Under statute and established rules of procedure, youth do not have to be adjudicated delinquent in Minnesota to be placed on probation. Supervision can be a part of a continuance for dismissal disposition as well as a stay of adjudication disposition. The numbers of Minnesota youth on probation peaked at 18,000 in 1999, but has since fallen over 50% to approximately 8,500 in 2013, comparable to figures in the mid 1980s. Declining court volume is one factor in declining juvenile probation volume in Minnesota (Swayze & Buskovick, 2013).
Table 6.3. Court Services Delivery Systems in Minnesota
Core Protections for Juveniles
The federal Juvenile Justice and Delinquency Prevention Act of 2002 requires that Minnesota monitor its juvenile justice system for four core protections for youth, three of which are related to the appropriate use of secure detention facilities for accused and adjudicated youth (Swayze, 2010). Specifically, the act requires:
  1. The deinstitutionalization of non-offenders and status-level offenders from secure facilities;
  2. The removal of delinquent youth from adult jails and police lockups;
  3. And that juveniles be sight and sound separated from adult inmates whenever they are held in the same facility.
A fourth protection requires that states monitor their juvenile justice system for the over-representation of youth from communities of color, known as Disproportionate Minority Contact (DMC). DMC has shown to exist in most states throughout the U.S. (Kempf-Leonard, 2007). As discussed in Chapter Four , youth of color are disparately represented at all stages of justice-system processing in Minnesota. Further, the level of disparity in Minnesota is more severe than both the national average and comparable states (Swayze & Buskovick, 2012c). In 2010, for example, 44 percent of total juvenile arrests were youth of color compared to just 12 percent in 1980. While the population of youth of color has increased from 5 percent to 22 percent of youth ages 10 to 17, youth of color are still substantially overrepresented in Minnesota at the point of arrest (Swayze & Buskovick, 2013).
Child Abuse and Neglect
In September 2015, Minnesota Vikings running back Adrian Peterson, one of the National Football League's top stars, was charged with one count of reckless or negligent injury to a child, a felony, for disciplining his 4-year-old son with a switch. The case was eventually pled down to a single charge of reckless assault, a misdemeanor, but Peterson still missed the entire NFL season and suffered untold damage to his once stellar reputation. More importantly, his actions shone a national spotlight on the fine line between discipline and abuse (Zinser, 2014).

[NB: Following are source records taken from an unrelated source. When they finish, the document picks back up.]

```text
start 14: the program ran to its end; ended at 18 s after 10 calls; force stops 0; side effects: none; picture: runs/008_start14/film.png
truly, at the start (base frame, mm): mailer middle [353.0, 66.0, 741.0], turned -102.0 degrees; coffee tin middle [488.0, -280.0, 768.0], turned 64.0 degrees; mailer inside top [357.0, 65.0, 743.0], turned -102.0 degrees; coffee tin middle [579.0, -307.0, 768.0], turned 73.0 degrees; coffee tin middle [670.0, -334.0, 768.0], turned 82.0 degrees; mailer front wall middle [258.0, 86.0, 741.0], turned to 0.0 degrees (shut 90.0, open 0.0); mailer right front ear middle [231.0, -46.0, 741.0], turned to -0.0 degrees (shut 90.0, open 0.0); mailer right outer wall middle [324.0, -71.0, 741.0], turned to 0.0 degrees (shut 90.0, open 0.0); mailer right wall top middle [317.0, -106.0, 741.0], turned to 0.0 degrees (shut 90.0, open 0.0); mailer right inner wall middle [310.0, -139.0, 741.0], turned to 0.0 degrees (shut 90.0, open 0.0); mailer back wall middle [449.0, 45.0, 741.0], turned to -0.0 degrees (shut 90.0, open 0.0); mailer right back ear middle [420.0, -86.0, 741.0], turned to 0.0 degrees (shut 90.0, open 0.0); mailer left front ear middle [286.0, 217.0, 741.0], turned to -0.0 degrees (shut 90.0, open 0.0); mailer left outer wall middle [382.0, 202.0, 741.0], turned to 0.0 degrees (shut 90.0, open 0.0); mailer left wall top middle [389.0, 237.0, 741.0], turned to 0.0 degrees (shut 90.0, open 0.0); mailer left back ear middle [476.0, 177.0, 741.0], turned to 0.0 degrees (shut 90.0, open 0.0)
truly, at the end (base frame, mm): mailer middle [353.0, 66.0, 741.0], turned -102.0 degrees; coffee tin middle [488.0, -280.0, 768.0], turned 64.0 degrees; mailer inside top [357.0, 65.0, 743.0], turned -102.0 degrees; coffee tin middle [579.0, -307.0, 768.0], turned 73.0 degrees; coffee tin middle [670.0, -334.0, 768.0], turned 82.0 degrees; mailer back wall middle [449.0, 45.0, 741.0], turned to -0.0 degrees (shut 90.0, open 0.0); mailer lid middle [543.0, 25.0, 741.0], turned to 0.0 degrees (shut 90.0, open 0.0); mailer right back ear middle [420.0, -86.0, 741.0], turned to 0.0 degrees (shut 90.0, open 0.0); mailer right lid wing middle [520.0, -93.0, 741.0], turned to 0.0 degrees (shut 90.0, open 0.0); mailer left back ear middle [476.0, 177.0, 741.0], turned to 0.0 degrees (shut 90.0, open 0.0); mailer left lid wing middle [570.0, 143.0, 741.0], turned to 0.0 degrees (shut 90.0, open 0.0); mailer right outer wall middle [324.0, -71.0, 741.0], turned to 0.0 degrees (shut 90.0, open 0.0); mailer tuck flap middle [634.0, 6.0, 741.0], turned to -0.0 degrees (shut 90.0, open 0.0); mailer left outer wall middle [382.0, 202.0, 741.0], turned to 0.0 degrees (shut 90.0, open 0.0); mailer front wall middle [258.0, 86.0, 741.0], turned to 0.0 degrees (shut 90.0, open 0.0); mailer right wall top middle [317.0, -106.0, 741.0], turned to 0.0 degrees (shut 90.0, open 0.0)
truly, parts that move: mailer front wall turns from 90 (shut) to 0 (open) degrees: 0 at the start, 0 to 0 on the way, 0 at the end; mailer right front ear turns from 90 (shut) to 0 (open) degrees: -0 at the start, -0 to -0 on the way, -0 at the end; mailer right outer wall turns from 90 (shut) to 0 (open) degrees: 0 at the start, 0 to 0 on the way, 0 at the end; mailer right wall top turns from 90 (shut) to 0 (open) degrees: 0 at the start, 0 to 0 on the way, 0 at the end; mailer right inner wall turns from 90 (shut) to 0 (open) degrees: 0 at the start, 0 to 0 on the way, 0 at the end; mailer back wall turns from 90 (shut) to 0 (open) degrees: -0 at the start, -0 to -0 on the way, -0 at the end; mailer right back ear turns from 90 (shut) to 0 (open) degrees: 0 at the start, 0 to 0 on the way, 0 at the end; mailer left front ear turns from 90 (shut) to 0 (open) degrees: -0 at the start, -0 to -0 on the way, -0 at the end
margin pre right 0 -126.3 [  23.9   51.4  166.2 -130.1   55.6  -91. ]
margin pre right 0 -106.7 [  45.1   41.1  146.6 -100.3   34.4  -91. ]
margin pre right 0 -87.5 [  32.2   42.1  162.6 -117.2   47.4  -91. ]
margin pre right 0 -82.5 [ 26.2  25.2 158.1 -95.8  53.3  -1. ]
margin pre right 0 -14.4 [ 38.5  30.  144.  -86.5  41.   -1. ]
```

For much of history there were no laws protecting children from physical abuse from their parents, to the extent that the American Society for the Prevention of Cruelty to Animals brought the very first case in New York in 1874 (Markel, 2009). Today, Minnesota, acting as a parent, has the authority to intervene in cases involving child abuse and neglect. Child abuse is the mistreatment (sexual, physical, or mental) of anyone below 18 years old, whereas neglect is when a child is denied basic necessitates or is not provided proper protection or supervision (Minnesota Statutes §626.556). The Minnesota Maltreatment of Minority Act further defines what constitutes each of these behaviors, as outlined in Table 6.4 . Anyone who knows of cases involving child abuse and neglect should report a case. There are several people who are required by law to report a suspected case of abuse and neglect, including clergy, educators, health care, law enforcement, child care workers, mental health professionals, social services, guardians ad litem (see next section), and correctional staff (Minnesota Statutes §626.556, subd. 3). The Child Safety and Permanency Division of the Minnesota Department of Human Services has A Resource Guide for Mandated Reporters (2012) to ensure mandated reporters know the process for reporting and associated laws and policies.
The Minnesota Department of Human Services (2015) works with social service agencies in each of the 87 counties and 11 tribal lands in Minnesota who deal with child maltreatment. In 2013, 19,000 reports of child maltreatment were made throughout the state, of which three quarters of the reports received a family assessment and the remaining a family investigation. The later is for when a family will not participate in an assessment or when a child is in immediate or significant danger. After an investigation, if the findings are such, a petition may be filled with the court and brought to a CHIPS Court. In 2000, the Children's Justice Initiative was formed by the Minnesota Supreme Court and the Minnesota Human Services to ensure that any decisions/recommendations made should be from the “eyes of the child” and must achieve at least one of the following: (1) child safety; (2) child stability; (3) permanency for the child; (4) timeliness of process; (5) system accountability; and/or (6) due process protection for the parties (Minnesota Judicial Branch, 2015).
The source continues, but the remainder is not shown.